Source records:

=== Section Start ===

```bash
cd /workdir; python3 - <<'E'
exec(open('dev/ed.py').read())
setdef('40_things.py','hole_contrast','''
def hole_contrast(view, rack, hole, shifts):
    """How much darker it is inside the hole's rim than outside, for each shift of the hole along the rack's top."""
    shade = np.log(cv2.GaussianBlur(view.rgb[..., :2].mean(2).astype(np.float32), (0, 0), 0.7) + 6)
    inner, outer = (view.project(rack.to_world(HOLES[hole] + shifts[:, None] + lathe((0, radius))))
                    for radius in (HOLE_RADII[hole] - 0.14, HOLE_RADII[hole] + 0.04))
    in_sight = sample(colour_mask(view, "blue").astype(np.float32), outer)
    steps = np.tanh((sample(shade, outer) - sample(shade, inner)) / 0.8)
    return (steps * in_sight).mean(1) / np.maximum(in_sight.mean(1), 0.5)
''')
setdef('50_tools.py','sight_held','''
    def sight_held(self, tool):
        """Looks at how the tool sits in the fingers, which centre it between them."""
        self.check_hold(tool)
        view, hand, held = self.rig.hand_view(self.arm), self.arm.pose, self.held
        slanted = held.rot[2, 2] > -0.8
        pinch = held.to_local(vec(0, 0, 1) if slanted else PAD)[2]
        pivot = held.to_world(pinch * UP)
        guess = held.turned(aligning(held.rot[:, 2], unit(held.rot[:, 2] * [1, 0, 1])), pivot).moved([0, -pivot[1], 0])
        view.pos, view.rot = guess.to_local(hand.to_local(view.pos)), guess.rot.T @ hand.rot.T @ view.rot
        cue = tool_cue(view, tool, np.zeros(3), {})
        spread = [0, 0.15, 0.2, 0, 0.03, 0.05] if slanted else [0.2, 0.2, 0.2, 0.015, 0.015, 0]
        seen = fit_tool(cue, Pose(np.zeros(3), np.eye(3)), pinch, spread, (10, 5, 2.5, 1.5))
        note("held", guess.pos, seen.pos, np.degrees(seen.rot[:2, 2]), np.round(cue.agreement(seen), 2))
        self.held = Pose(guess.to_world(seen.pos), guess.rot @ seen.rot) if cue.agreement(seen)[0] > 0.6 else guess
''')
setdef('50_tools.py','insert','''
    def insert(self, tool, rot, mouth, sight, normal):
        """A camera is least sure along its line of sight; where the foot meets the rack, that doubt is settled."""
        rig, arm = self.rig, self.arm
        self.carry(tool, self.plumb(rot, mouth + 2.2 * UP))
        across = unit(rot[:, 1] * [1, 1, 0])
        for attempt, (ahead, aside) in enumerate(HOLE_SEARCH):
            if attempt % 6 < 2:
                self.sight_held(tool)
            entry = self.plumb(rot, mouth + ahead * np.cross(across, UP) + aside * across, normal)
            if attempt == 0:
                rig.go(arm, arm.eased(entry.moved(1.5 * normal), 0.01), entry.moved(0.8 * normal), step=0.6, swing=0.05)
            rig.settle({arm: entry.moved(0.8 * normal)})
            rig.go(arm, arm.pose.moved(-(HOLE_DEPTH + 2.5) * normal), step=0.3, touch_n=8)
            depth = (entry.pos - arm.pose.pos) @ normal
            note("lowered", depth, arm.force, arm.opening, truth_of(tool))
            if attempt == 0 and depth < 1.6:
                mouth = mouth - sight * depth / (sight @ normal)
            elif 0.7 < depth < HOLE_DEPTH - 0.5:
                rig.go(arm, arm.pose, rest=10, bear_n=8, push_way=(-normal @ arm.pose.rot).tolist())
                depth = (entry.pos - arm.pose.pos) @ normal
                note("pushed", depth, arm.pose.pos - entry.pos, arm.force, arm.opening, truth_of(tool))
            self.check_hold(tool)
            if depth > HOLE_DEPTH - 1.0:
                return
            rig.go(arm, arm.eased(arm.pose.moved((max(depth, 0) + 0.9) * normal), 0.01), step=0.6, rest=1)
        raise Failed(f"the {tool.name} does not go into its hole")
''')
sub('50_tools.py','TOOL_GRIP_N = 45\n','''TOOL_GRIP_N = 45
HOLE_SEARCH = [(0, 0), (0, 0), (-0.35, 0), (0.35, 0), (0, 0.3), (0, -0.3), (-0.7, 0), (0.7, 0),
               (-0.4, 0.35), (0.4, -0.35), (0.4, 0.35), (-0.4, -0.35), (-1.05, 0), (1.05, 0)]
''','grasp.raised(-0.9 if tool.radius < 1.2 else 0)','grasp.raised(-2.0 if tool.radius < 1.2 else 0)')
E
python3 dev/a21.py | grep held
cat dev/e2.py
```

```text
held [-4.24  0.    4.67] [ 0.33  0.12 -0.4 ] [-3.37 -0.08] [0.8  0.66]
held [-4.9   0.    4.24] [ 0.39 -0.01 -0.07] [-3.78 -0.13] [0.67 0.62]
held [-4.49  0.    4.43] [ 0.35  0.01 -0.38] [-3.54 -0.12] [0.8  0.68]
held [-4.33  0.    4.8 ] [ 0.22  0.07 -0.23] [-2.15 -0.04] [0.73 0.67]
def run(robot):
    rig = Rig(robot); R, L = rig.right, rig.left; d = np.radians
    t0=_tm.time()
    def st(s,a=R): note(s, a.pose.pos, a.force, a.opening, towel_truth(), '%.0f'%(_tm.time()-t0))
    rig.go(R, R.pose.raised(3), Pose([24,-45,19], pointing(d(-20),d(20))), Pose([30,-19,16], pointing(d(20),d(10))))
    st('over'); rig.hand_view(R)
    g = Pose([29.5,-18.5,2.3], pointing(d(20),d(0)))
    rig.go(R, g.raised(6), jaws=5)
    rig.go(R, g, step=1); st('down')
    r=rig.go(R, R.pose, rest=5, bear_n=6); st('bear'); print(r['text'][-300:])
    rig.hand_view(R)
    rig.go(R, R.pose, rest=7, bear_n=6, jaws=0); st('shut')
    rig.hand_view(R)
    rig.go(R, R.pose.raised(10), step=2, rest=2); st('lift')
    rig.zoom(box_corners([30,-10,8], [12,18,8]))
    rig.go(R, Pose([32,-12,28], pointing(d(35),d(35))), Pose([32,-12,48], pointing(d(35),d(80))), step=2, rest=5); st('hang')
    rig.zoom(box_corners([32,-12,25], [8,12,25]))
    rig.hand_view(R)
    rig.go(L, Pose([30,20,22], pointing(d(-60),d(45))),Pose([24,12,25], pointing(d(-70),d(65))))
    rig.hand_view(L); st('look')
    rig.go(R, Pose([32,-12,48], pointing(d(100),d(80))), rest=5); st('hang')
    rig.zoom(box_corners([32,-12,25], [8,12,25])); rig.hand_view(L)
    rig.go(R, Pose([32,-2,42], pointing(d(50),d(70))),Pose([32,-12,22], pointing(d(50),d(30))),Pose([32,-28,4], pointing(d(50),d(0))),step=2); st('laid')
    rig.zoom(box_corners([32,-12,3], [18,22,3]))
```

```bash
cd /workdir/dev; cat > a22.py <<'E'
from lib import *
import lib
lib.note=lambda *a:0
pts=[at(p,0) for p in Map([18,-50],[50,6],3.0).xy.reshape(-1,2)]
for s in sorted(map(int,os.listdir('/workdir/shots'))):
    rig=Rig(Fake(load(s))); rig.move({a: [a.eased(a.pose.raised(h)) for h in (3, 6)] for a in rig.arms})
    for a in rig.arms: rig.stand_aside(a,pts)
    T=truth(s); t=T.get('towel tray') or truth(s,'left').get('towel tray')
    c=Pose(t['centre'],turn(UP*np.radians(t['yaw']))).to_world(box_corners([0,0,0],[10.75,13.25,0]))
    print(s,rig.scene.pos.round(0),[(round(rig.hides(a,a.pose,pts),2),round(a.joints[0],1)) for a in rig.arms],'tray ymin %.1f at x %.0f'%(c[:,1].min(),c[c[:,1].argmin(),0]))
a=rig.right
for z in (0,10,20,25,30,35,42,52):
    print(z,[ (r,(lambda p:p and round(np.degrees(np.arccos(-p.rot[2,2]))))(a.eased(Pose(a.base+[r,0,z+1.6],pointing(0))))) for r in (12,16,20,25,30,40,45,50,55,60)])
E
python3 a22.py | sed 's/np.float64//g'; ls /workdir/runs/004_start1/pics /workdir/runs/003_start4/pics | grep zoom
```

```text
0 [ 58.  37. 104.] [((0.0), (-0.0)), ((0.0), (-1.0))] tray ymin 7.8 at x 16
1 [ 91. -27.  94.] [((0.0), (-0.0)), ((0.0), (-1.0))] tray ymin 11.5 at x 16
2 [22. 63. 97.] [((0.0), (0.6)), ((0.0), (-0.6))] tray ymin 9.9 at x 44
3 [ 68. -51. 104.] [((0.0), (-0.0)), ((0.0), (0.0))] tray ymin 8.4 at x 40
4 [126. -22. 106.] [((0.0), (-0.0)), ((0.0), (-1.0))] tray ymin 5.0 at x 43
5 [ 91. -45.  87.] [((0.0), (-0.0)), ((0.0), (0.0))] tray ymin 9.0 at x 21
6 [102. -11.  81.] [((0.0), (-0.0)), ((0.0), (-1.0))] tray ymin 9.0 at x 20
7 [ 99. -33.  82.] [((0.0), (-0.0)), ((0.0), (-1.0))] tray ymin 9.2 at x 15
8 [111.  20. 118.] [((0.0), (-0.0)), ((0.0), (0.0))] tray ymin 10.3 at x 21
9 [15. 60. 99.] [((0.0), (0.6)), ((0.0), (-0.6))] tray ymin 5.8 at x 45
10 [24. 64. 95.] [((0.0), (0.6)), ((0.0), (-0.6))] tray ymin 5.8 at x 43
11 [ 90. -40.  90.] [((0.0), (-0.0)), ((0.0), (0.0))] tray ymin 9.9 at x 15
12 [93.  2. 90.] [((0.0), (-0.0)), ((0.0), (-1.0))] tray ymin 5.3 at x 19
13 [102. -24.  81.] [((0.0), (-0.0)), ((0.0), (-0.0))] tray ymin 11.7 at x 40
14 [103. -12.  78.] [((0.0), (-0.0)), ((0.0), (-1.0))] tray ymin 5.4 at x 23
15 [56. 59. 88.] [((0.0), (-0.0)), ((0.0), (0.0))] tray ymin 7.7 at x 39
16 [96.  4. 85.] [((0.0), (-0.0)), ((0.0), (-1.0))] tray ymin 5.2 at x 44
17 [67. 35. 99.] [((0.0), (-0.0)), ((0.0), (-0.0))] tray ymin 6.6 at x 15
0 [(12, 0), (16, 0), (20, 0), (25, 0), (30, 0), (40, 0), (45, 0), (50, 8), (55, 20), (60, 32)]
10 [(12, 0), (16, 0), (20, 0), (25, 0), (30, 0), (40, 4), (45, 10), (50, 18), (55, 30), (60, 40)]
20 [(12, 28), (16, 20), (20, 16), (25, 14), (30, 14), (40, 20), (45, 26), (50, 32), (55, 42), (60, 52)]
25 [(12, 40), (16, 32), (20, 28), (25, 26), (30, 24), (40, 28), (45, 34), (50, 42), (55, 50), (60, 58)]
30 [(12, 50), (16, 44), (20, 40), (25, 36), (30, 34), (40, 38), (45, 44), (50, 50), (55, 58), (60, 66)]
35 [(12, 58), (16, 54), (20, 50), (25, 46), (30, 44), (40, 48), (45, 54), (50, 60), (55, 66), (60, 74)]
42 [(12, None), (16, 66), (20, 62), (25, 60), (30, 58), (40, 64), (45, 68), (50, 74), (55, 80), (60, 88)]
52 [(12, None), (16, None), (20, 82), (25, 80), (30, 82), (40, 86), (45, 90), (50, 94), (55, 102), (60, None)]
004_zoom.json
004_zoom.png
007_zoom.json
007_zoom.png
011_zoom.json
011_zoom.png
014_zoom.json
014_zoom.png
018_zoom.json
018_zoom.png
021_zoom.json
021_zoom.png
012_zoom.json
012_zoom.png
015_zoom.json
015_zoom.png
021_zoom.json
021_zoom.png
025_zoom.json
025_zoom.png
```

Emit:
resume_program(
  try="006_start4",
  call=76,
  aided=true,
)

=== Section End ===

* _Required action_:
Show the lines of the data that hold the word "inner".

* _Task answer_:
    inner, outer = (view.project(rack.to_world(HOLES[hole] + shifts[:, None] + lathe((0, radius))))
    steps = np.tanh((sample(shade, outer) - sample(shade, inner)) / 0.8)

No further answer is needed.